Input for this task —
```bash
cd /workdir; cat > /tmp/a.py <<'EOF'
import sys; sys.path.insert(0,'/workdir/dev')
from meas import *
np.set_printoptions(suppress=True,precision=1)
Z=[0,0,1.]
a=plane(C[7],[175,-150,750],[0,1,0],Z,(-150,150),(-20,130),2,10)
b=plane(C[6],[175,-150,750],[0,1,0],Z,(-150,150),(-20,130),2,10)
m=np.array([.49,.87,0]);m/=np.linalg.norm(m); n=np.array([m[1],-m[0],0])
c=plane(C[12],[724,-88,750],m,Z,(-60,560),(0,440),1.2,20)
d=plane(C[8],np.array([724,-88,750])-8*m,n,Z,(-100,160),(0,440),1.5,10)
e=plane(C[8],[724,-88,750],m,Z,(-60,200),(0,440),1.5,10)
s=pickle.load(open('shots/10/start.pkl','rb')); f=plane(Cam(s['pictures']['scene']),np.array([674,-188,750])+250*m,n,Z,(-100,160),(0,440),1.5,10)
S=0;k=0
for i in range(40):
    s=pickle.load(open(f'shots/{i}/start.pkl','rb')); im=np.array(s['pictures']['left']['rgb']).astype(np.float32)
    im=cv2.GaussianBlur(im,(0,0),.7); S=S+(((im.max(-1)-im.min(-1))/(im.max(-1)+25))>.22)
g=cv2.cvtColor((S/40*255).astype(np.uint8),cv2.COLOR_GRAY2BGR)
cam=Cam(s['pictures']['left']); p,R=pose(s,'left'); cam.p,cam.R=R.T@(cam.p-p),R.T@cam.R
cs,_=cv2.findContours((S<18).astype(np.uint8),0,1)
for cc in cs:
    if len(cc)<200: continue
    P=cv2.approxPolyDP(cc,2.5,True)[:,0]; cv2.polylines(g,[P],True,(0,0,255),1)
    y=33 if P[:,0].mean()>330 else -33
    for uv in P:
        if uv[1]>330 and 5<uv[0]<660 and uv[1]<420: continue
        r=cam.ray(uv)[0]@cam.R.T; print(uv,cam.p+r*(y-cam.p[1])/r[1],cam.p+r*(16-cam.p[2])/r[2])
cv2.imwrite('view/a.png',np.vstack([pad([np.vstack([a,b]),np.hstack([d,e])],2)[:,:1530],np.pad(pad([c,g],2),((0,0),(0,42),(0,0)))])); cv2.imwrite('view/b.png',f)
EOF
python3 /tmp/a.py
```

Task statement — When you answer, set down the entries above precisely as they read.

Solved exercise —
```bash
cd /workdir; cat > /tmp/a.py <<'EOF'
import sys; sys.path.insert(0,'/workdir/dev')
from meas import *
np.set_printoptions(suppress=True,precision=1)
Z=[0,0,1.]
a=plane(C[7],[175,-150,750],[0,1,0],Z,(-150,150),(-20,130),2,10)
b=plane(C[6],[175,-150,750],[0,1,0],Z,(-150,150),(-20,130),2,10)
m=np.array([.49,.87,0]);m/=np.linalg.norm(m); n=np.array([m[1],-m[0],0])
c=plane(C[12],[724,-88,750],m,Z,(-60,560),(0,440),1.2,20)
d=plane(C[8],np.array([724,-88,750])-8*m,n,Z,(-100,160),(0,440),1.5,10)
e=plane(C[8],[724,-88,750],m,Z,(-60,200),(0,440),1.5,10)
s=pickle.load(open('shots/10/start.pkl','rb')); f=plane(Cam(s['pictures']['scene']),np.array([674,-188,750])+250*m,n,Z,(-100,160),(0,440),1.5,10)
S=0;k=0
for i in range(40):
    s=pickle.load(open(f'shots/{i}/start.pkl','rb')); im=np.array(s['pictures']['left']['rgb']).astype(np.float32)
    im=cv2.GaussianBlur(im,(0,0),.7); S=S+(((im.max(-1)-im.min(-1))/(im.max(-1)+25))>.22)
g=cv2.cvtColor((S/40*255).astype(np.uint8),cv2.COLOR_GRAY2BGR)
cam=Cam(s['pictures']['left']); p,R=pose(s,'left'); cam.p,cam.R=R.T@(cam.p-p),R.T@cam.R
cs,_=cv2.findContours((S<18).astype(np.uint8),0,1)
for cc in cs:
    if len(cc)<200: continue
    P=cv2.approxPolyDP(cc,2.5,True)[:,0]; cv2.polylines(g,[P],True,(0,0,255),1)
    y=33 if P[:,0].mean()>330 else -33
    for uv in P:
        if uv[1]>330 and 5<uv[0]<660 and uv[1]<420: continue
        r=cam.ray(uv)[0]@cam.R.T; print(uv,cam.p+r*(y-cam.p[1])/r[1],cam.p+r*(16-cam.p[2])/r[2])
cv2.imwrite('view/a.png',np.vstack([pad([np.vstack([a,b]),np.hstack([d,e])],2)[:,:1530],np.pad(pad([c,g],2),((0,0),(0,42),(0,0)))])); cv2.imwrite('view/b.png',f)
EOF
python3 /tmp/a.py
```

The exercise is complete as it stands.